The rates of discontinuation with genomycotic infections were extremely low in our study (0.6%), which is surprising given the data that up to 10% of women may develop vulvovaginal candidiasis with SGLT-2 inhibitors. Forty percent of our study population were women and only two discontinued treatment due to genomycotic infections. It is possible that women who had a single episode of genomycotic infections did not report if they had treatment locally and became better. There were no cases of pyelonephritis or Fournier's gangrene in our study population. Hypoglycemias were reported more with the insulin-treated group, however, there were no episodes of severe hypoglycemia needing hospitalization, both in the insulin-treated and oral agent's combination groups. We did not record any case of euglycemic diabetic ketoacidosis in this cohort.

There are major limitations in our study. Our study was a short-term observational study with no comparator arm, therefore, the possibility of confounding factors altering the interpretation of study is possible. There was a paucity of data on postprandial glucose levels due to logistical issues. The rates of discontinuation of the drug due to genomycotic infections were extremely low raising the possibility that a single episode of vulvovaginitis could have been missed in the data collection. Finally, empagliflozin was the only SGLT-2 inhibitor used in this study due to personal preferences by the diabetes team based on the current evidence, the slight concern with lower-limb amputations with canagliflozin, and the yet to be published CVOT with dapagliflozin at the time of the study.

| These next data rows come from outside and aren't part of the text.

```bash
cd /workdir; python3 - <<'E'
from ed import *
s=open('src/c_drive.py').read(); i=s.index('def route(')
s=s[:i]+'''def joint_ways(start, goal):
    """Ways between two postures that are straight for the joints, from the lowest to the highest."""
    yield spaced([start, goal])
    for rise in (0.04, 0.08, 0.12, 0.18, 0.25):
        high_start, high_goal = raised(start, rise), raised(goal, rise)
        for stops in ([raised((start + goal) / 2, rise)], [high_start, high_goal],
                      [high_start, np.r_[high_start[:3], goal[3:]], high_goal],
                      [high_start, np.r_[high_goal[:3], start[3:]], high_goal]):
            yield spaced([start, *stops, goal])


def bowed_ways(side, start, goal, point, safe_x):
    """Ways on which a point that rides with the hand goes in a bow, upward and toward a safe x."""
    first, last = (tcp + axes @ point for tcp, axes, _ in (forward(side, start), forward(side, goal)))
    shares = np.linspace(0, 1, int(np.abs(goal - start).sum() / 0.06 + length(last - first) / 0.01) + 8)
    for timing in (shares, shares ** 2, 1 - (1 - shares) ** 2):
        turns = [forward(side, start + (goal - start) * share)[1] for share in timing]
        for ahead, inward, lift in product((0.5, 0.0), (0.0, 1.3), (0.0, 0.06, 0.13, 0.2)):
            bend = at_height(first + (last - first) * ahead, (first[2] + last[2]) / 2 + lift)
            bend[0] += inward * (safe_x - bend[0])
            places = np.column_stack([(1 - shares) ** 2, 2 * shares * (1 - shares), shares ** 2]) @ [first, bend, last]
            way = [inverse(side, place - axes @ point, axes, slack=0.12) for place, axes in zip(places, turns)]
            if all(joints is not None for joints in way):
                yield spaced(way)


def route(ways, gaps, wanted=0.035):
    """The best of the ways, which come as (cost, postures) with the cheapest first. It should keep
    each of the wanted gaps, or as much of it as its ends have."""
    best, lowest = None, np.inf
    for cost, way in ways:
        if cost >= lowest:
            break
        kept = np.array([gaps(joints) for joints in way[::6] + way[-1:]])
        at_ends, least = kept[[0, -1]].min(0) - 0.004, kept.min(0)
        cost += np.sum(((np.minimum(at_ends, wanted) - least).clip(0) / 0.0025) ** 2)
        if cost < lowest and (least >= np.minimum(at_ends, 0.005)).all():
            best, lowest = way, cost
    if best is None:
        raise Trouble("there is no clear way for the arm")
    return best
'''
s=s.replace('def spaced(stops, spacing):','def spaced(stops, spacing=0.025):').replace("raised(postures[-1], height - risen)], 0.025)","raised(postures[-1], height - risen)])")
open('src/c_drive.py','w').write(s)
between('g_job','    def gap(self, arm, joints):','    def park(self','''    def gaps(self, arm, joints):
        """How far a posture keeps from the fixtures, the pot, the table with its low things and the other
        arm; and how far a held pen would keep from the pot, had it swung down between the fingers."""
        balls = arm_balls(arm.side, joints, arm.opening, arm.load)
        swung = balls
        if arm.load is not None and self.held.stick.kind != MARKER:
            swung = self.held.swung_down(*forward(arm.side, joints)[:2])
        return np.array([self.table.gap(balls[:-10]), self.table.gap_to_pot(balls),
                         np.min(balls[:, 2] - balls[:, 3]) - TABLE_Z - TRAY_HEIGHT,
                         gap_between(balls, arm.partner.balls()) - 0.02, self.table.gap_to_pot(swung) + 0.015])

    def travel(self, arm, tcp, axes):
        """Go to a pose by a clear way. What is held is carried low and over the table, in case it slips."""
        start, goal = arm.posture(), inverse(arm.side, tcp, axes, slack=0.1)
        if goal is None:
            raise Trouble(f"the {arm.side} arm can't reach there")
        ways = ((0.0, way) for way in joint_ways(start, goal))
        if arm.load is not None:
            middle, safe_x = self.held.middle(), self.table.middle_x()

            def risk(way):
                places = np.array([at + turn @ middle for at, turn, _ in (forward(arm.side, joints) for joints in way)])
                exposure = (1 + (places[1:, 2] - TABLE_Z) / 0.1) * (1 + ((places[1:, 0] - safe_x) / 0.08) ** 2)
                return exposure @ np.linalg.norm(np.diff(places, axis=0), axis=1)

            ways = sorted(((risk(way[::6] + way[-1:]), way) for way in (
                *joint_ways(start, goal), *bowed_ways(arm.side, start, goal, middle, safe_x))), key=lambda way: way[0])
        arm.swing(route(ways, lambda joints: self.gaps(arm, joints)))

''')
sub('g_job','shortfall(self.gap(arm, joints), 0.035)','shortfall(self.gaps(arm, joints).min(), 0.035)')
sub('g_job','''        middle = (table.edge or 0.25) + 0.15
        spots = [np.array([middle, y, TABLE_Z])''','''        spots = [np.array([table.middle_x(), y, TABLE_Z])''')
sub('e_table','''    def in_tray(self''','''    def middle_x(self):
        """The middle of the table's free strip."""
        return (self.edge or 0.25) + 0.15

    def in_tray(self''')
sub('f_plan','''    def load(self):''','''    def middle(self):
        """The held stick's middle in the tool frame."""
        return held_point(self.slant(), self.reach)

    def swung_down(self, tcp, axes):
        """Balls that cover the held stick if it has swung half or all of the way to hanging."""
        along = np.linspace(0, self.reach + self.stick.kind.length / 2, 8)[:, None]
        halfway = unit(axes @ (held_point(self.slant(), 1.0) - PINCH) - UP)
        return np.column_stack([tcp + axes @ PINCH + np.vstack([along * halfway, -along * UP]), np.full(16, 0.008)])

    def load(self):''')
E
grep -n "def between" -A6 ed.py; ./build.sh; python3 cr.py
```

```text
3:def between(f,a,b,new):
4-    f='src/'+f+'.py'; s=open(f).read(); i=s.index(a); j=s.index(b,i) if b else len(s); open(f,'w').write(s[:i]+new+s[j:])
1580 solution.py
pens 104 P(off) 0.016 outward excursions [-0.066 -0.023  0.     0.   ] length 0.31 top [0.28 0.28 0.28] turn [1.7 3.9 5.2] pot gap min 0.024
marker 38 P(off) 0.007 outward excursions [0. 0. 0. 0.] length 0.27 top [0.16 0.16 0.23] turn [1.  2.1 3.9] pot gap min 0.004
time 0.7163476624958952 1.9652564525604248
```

In summary, we have shown short-term reductions in cardiometabolic risk factors in patients with type 2 diabetes in the absence of major adverse events in a real-world observational study. Further long-term follow-up of this cohort will shed light on CV outcomes in an Indian population.

Financial support and sponsorship

Nil.

Conflicts of interest

Krishnan Swaminathan reports receiving honoraria from Boehringer for speaking assignments on empagliflozin. Other authors report no conflict of interest.